私の勝手な思い込みから考えると、ここまで大きくなった馬にまだ名前がないというのは少々不思議なのだが、これだけ多くの馬を飼育して販売しているような業者では当たり前のことなのだろうか。
「カナタは名前何がいいと思う?」
「うーん……春風とかどうですか?」
「……まぁもう実は決めてるんだけどね」
「何で聞いたんですか!?」
寡聞にして知らなかっただのが、どうもこのクリーム色の馬の毛色を“月毛”と呼ぶらしい。
私は綺麗な鞍や鐙、手綱などを選んでいき、最後に名前を付ける。気性が穏やかな優しい牝馬。
彼女の名前は望だ。現代でも著名なあの新幹線ではない。望月から取った名前だ。
私は柵を外して望の顔に触れる。彼女はただじっとそれを見詰めていた。
……今気が付いたが、このゲームの馬の“気性”って何なのだろう。どれを選んでもシステムが操縦してくれるのであまり関係ない気がするのだが。
「これからよろしくね」
何はともあれ、今日から私の愛馬だ。
私は彼女の長い鬣を綺麗に編み込んでいく。

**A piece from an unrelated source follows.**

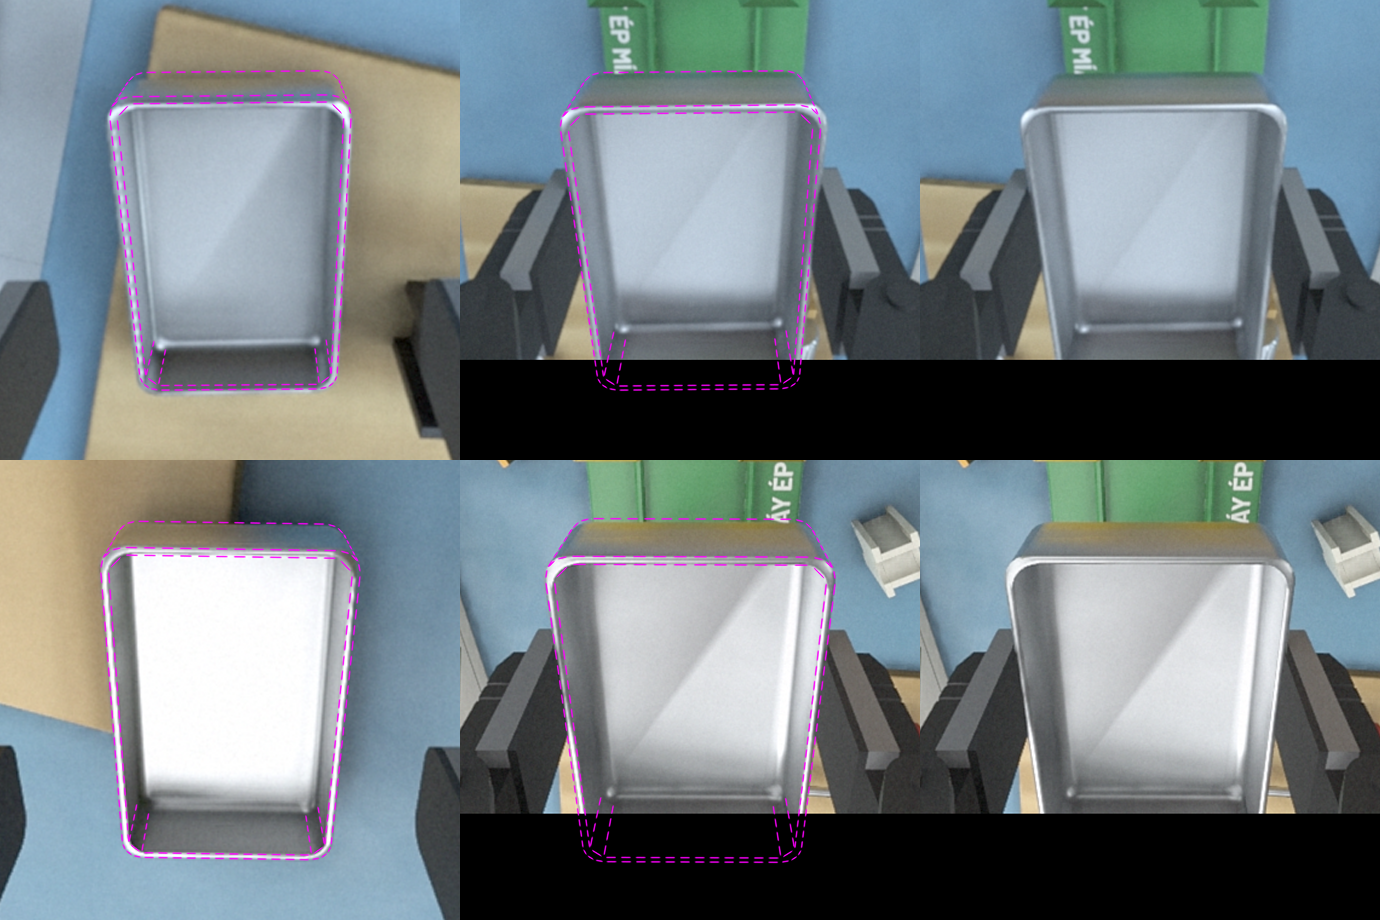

留めるのは服の作成に使った余りの糸だ。服の作成などと違ってシステム補助がないので時間がかかるが、あまり問題ないはだろう。
周りを見る限り、即決したのはフランだけ。私に何だかんだと言いながらも二人は真剣に馬を見定めている。
私は編み込みを終えると望を連れて馬屋を出る。この牧場、従業員のほとんどが動物の世話係なので販売関連はほぼ無人だ。不用心とも薄情とも取れる寂しい仕様である。
サクラギの街よりも少しだけ澄んだ青空の下。そこで待っていたのは大きな黒馬とじゃれているシトリンと、それ以上に異様な馬を連れたフランだ。
私は望を連れて恐る恐るその馬? に近付いて行く。
「それ、何……?」
「私の馬。名前は“速達”」
「ひっどい名前! ……じゃなくて、明らかに馬じゃないと思うんだけど……」
その馬は、鮮やかな水色をしていた。馬には青毛という毛色があるが、そんなものの比ではないくらいに青い。
その上、顔は馬と言いうよりも毛の生えたイルカとでもいうべき異様な見た目で、尻尾には金魚のような優美な“尾鰭”が付いている。
全体的な骨格こそ馬のそれだが、明らかに普通の馬ではない。
「それ、その……何の動物……?」
「ここで一番高くて能力が高い馬。品種はけ、ケルピー……? とかいう」
私は彼女のに購入履歴を見せてもらう。私の望よりも値段の桁が一つ違う。どうやら上の方には大金を持っている者にしか表示されないゾーンがあるらしく、隠し要素になっていたようだ。フランは相も変わらず金遣いが荒い。
そもそも彼女はあれ以降もちょくちょく“勝てそうな時”にカジノに行っては荒稼ぎしているので、所持金が一般プレイヤーの我々とは比べ物にならない。
そのせいでチート行為を疑われて、他のプレイヤーに通報されたりしているようだが、特に制裁が下ったという話は聞かないので実力なのだろう。どういう実力なのかは私にも分からないが。
私はそのソクタツ君のステータスを見せてもらう。私の望と比べて二倍とまでは行かないが、七から八割ほど高い性能をしている。特に速度は数値上では劇的に違う。実際の速度は調べてみなければならないが、値段に見合った性能だ。
そんな見る限り超高性能の馬ではあるが、気性は私の見たリストの中には一頭もいなかった“凶暴”である。怖い。
「よくこれ買う決断できたね……」
「お金あるから」
「そりゃそっか……」
使えなかったら新しいの買えばいいもんね。カジノの女王は言うことが違うなぁ……。
泥団子たちが馬屋から出てきてフランのソクタツ君を見て衝撃を受けたり一騒動あったが、とにかく私達はそれぞれの馬を駆ってトウヒ牧場を後にするのだった。